They are the result of a life of inquiry & reflection, and very
different from that anti-Christian system imputed to me by those who
know nothing ofmy opinions. To the corruptions of Christianity I am
indeed opposed; but not to the genuine precepts of Jesus himself. I
am a Christian, in the only sense he wished any one to be; sincerely
attached to his doctrines, in preference to all others; ascribing to
himself every human excellence; & believing he never claimed any
other. At the short intervals since these conversations, when I
could justifiably abstract my mind from public affairs, the subject
has been under my contemplation. But the more I considered it, the
more it expanded beyond the measure of either my time or information.
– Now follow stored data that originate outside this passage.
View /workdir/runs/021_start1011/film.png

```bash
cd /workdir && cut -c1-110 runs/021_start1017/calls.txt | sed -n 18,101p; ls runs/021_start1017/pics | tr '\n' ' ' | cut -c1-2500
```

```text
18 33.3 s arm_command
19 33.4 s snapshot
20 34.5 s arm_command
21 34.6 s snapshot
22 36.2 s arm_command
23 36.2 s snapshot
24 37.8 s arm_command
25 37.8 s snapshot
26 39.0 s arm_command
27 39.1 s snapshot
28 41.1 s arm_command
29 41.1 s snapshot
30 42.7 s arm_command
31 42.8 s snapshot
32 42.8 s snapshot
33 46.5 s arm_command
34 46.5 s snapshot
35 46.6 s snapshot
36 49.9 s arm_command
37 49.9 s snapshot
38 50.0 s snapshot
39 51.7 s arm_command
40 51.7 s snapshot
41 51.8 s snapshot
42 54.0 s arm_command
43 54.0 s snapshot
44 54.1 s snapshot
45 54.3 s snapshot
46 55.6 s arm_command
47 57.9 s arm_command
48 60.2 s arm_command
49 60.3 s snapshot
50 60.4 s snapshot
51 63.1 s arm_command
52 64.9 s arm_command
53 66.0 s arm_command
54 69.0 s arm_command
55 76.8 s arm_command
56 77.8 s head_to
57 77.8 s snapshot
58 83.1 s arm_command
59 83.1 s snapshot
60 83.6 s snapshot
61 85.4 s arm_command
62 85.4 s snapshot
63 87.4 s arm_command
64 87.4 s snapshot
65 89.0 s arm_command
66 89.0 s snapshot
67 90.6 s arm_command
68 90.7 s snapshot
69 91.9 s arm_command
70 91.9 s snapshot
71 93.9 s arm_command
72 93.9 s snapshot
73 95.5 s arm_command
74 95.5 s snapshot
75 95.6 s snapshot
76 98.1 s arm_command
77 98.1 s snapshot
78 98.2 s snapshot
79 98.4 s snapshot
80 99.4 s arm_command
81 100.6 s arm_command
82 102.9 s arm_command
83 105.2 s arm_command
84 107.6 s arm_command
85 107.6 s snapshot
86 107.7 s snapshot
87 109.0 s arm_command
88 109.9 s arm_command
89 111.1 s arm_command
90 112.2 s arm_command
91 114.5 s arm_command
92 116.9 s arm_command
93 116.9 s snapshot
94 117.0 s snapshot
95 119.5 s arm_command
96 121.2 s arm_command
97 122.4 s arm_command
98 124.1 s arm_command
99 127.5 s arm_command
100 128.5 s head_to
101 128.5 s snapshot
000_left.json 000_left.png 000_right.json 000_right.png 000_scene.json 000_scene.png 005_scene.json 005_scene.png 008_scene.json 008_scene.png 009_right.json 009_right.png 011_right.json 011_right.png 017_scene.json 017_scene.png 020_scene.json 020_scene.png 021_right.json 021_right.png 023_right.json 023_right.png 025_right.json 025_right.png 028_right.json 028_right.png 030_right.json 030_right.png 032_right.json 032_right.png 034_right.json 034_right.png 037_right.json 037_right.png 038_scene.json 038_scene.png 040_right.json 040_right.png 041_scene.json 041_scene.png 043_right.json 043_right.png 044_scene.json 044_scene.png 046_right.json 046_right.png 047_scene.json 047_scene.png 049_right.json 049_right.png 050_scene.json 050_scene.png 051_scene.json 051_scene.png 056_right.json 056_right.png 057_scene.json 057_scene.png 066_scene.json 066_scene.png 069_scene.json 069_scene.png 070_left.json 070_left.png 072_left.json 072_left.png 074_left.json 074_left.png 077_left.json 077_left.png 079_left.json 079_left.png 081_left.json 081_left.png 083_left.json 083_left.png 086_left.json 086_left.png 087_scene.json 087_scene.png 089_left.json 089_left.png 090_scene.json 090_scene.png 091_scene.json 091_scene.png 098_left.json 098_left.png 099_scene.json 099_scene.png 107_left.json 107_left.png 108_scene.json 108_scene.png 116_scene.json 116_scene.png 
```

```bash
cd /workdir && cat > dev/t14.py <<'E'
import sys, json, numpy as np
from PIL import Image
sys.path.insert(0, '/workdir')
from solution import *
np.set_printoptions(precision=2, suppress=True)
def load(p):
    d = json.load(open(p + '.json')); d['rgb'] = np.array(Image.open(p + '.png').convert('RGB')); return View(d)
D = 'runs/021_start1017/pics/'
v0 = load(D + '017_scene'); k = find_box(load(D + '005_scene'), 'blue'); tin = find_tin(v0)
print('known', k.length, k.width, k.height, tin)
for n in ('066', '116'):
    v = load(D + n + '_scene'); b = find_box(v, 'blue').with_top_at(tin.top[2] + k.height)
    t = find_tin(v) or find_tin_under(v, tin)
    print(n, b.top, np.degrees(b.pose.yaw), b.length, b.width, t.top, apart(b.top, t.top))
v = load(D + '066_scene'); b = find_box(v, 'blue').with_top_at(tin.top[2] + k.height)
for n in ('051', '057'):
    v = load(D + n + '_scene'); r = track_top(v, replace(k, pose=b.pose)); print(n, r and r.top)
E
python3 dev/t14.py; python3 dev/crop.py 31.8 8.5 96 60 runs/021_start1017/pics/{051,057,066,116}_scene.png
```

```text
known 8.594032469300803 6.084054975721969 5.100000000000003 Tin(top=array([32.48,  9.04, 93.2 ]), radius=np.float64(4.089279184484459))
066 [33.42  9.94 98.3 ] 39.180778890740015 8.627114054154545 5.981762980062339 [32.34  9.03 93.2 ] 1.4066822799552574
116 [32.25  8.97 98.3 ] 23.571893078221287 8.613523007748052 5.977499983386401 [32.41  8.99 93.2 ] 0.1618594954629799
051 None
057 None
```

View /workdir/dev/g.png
In the moment of my late departure from Monticello, I received from
Doctr Priestley, his little treatise of "Socrates & Jesus compared."
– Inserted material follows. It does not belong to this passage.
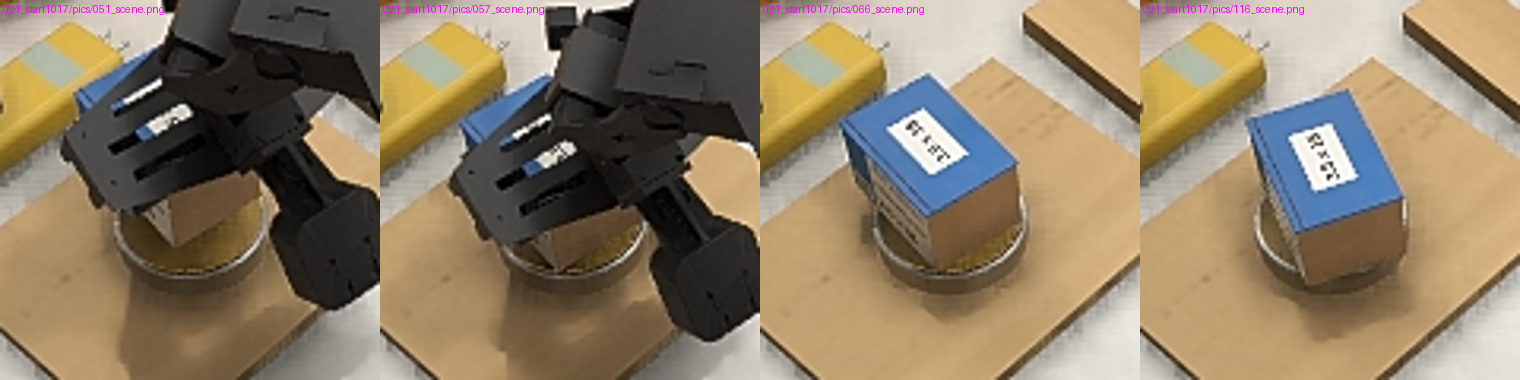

This being a section of the general view I had taken of the field, it
became a subject of reflection while on the road, and unoccupied
otherwise. The result was, to arrange in my mind a syllabus, or
outline of such an estimate of the comparative merits of
Christianity, as I wished to see executed by some one of more leisure
and information for the task, than myself. This I now send you, as
the only discharge of my promise I can probably ever execute. And in
confiding it to you, I know it will not be exposed to the malignant
perversions of those who make every word from me a text for new
misrepresentations & calumnies. I am moreover averse to the
communication of my religious tenets to the public; because it would
countenance the presumption of those who have endeavored to draw them
before that tribunal, and to seduce public opinion to erect itself
into that inquisition over the rights of conscience, which the laws
have so justly proscribed. It behoves every man who values liberty
of conscience for himself, to resist invasions of it in the case of
others; or their case may, by change of circumstances, become his
own. It behoves him, too, in his own case, to give no example of
concession, betraying the common right of independent opinion, by
answering questions of faith, which the laws have left between God &
himself.
Accept my affectionate salutations.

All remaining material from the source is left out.